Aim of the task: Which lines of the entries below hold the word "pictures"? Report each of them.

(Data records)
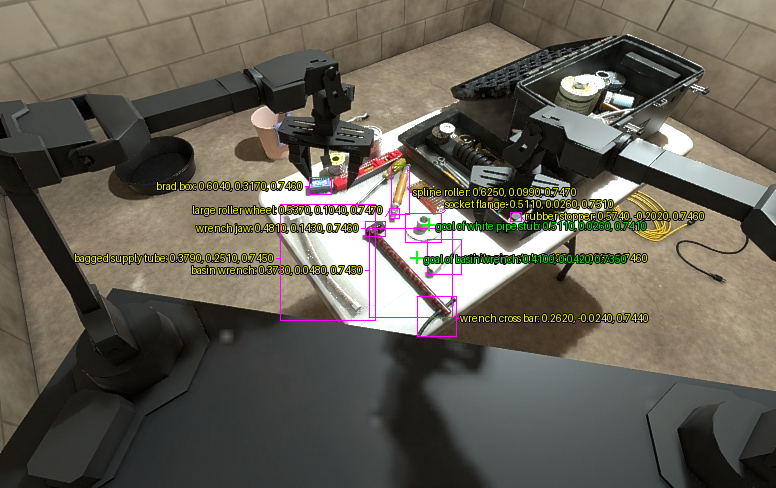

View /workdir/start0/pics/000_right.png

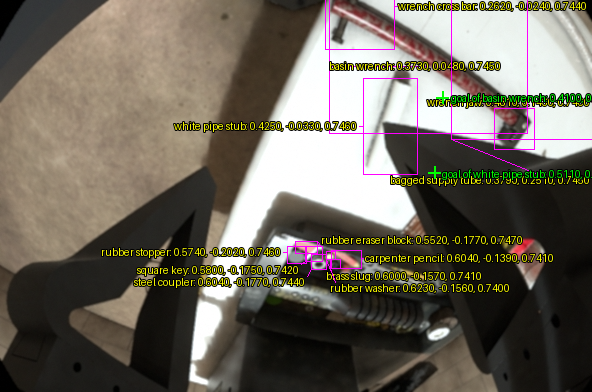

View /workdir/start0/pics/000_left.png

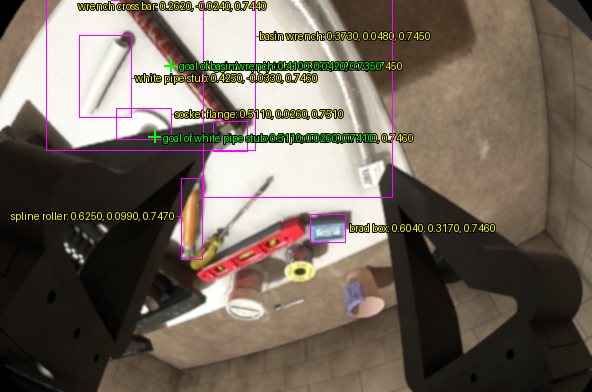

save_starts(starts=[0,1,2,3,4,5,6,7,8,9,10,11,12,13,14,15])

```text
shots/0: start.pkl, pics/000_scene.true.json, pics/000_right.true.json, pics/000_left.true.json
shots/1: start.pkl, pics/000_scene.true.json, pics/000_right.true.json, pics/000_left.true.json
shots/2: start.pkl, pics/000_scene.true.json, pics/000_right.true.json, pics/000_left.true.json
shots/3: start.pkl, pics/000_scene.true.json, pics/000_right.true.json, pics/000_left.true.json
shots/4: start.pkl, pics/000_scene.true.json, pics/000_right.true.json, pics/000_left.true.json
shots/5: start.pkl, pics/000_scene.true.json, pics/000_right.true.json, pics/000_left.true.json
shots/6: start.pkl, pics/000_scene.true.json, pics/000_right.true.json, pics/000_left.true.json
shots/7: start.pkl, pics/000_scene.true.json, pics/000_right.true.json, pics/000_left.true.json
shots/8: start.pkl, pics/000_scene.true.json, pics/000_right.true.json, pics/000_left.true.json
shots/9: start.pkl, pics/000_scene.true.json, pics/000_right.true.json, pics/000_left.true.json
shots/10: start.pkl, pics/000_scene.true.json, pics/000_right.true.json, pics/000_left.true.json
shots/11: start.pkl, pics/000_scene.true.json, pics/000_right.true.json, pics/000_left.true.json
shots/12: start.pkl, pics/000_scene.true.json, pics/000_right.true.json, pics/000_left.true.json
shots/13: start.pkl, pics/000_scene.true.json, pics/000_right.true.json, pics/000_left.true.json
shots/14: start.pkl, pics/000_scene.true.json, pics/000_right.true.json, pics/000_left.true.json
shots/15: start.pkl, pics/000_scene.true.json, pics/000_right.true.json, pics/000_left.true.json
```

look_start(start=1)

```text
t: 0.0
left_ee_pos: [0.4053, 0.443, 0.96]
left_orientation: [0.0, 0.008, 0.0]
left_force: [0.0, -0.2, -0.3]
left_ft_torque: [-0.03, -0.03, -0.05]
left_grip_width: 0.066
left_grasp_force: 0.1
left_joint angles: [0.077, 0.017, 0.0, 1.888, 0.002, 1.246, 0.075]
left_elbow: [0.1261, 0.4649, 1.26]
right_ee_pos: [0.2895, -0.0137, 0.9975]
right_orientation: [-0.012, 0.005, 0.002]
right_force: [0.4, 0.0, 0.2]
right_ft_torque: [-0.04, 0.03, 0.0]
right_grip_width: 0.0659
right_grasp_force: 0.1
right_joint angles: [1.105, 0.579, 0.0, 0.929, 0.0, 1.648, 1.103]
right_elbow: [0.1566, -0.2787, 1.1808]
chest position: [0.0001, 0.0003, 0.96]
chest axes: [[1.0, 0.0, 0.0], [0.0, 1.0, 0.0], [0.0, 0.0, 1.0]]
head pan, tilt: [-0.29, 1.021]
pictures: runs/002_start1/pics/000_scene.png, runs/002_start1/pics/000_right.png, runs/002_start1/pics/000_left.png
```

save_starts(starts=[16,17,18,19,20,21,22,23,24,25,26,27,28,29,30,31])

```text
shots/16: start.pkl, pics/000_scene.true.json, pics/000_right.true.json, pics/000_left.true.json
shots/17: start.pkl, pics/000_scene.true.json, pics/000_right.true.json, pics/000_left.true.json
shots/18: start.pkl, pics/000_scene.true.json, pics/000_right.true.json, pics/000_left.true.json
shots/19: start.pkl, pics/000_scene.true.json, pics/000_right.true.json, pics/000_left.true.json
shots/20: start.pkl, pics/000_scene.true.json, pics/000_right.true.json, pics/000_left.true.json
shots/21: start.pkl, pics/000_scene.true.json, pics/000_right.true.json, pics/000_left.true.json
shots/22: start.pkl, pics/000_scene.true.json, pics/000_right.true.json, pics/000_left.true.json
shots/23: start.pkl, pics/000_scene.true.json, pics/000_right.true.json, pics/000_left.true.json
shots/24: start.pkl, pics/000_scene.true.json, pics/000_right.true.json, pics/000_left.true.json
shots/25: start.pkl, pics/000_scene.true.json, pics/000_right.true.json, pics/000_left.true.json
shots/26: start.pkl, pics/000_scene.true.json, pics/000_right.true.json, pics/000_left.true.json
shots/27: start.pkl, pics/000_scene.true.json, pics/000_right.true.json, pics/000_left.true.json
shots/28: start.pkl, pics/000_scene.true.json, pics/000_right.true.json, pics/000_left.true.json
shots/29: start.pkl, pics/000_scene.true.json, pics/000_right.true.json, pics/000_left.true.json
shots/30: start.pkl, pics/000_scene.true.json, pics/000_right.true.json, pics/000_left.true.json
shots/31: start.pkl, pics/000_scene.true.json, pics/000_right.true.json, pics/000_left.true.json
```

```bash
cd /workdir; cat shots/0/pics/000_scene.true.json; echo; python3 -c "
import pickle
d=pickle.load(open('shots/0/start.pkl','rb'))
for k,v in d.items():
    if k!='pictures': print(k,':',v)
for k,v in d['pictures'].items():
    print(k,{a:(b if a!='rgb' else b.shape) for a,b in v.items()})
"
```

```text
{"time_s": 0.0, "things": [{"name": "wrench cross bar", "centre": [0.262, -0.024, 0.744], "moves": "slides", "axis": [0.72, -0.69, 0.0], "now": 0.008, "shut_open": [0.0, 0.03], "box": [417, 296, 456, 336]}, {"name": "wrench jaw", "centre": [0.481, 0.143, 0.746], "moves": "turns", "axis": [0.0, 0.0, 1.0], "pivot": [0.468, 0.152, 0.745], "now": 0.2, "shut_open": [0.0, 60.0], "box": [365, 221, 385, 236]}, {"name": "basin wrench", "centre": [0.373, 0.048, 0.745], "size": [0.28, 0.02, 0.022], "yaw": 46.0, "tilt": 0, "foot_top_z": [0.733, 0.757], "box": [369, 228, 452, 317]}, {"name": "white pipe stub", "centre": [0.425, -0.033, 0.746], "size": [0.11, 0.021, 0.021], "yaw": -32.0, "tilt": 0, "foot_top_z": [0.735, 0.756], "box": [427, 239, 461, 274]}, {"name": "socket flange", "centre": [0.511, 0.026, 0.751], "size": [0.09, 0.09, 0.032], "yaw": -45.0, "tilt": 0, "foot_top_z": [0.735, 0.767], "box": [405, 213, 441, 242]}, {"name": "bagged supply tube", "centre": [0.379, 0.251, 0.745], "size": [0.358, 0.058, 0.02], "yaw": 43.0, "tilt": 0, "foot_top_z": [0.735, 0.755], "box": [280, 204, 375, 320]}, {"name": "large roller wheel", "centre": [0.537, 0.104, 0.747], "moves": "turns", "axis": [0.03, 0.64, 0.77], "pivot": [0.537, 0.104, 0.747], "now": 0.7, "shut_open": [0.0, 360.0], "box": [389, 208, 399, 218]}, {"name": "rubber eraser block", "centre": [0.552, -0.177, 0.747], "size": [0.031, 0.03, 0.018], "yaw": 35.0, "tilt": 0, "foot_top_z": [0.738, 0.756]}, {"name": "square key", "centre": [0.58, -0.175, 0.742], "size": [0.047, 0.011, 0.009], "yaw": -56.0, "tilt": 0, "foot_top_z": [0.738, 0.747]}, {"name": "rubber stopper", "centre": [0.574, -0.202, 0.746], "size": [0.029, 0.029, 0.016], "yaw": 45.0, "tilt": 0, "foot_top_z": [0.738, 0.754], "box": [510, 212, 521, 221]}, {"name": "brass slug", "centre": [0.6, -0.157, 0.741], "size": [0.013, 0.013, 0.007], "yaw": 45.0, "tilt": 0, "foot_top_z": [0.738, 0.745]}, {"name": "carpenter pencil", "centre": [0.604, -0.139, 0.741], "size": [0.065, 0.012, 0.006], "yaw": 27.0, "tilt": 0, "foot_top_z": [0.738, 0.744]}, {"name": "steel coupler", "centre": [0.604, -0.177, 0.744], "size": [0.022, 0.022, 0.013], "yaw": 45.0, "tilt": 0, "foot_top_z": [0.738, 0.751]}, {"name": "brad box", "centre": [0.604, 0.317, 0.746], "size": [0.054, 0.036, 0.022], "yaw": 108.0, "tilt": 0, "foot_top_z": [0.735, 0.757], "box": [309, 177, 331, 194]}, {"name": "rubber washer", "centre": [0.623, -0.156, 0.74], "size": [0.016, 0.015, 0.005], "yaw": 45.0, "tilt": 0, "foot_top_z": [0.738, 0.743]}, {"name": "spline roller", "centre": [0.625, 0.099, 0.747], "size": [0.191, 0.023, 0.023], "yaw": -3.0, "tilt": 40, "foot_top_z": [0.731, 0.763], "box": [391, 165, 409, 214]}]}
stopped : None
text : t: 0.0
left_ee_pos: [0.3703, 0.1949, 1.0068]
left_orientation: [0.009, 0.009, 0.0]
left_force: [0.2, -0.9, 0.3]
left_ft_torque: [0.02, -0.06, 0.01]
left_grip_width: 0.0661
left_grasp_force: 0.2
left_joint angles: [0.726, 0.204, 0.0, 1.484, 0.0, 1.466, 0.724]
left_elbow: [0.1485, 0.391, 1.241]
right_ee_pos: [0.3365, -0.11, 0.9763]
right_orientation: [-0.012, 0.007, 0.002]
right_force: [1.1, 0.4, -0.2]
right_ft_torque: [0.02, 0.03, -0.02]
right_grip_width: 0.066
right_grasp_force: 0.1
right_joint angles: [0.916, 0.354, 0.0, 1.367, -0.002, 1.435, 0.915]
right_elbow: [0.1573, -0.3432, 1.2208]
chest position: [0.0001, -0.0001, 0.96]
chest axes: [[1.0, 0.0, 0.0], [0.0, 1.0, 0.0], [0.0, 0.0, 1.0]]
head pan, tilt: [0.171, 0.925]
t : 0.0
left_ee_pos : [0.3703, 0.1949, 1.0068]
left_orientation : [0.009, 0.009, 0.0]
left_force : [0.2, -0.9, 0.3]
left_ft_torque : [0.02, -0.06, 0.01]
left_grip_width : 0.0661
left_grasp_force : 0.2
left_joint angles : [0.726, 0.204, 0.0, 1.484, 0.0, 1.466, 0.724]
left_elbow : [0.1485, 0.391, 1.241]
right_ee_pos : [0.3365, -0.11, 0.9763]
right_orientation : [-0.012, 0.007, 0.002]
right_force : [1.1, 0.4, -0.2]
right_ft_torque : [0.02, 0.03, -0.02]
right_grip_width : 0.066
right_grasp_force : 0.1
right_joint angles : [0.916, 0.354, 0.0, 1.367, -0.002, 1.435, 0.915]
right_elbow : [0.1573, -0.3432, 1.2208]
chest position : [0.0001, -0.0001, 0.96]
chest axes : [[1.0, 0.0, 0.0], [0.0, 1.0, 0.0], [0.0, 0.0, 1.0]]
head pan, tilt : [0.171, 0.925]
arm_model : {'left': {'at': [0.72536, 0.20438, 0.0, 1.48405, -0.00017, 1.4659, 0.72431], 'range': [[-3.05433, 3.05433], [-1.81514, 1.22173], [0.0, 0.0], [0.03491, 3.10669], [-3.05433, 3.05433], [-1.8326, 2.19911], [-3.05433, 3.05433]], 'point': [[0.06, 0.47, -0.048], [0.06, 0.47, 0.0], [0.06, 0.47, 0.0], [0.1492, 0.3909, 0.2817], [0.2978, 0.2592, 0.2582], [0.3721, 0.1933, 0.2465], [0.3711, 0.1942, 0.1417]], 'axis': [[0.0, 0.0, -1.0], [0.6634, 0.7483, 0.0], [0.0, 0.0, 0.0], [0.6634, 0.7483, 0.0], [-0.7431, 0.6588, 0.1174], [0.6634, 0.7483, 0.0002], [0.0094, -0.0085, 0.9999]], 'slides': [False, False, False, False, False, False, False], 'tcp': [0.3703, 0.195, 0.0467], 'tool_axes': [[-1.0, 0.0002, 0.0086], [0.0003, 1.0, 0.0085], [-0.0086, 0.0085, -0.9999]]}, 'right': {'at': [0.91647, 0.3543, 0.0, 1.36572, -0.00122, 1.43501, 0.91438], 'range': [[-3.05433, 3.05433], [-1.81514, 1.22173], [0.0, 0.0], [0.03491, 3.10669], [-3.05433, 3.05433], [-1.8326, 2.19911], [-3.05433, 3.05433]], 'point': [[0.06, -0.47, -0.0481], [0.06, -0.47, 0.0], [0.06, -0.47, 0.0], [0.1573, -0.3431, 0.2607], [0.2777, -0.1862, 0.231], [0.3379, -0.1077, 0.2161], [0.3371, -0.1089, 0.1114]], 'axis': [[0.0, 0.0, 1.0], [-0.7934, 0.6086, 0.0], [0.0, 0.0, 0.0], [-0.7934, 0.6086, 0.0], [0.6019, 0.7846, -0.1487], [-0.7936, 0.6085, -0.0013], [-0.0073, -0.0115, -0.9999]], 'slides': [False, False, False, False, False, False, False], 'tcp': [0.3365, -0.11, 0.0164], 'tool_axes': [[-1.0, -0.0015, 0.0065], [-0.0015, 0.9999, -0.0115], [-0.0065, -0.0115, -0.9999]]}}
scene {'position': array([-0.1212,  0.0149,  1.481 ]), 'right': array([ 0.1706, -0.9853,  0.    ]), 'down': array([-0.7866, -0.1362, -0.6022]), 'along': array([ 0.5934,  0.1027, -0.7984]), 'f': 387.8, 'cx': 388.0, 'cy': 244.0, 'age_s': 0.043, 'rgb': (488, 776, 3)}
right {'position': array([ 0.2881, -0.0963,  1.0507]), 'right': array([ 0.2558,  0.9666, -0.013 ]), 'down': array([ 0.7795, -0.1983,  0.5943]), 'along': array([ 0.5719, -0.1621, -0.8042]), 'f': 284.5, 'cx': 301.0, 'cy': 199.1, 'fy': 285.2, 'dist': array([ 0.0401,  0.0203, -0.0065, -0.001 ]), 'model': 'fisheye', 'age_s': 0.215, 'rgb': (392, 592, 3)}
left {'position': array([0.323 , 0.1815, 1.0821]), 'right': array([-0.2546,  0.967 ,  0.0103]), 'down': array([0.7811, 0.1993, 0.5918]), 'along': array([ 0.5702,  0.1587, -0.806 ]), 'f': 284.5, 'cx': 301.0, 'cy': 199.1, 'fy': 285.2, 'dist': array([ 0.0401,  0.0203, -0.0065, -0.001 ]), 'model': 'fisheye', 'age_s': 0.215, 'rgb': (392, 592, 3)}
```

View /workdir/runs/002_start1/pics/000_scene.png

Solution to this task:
pictures: runs/002_start1/pics/000_scene.png, runs/002_start1/pics/000_right.png, runs/002_start1/pics/000_left.png
    if k!='pictures': print(k,':',v)
for k,v in d['pictures'].items():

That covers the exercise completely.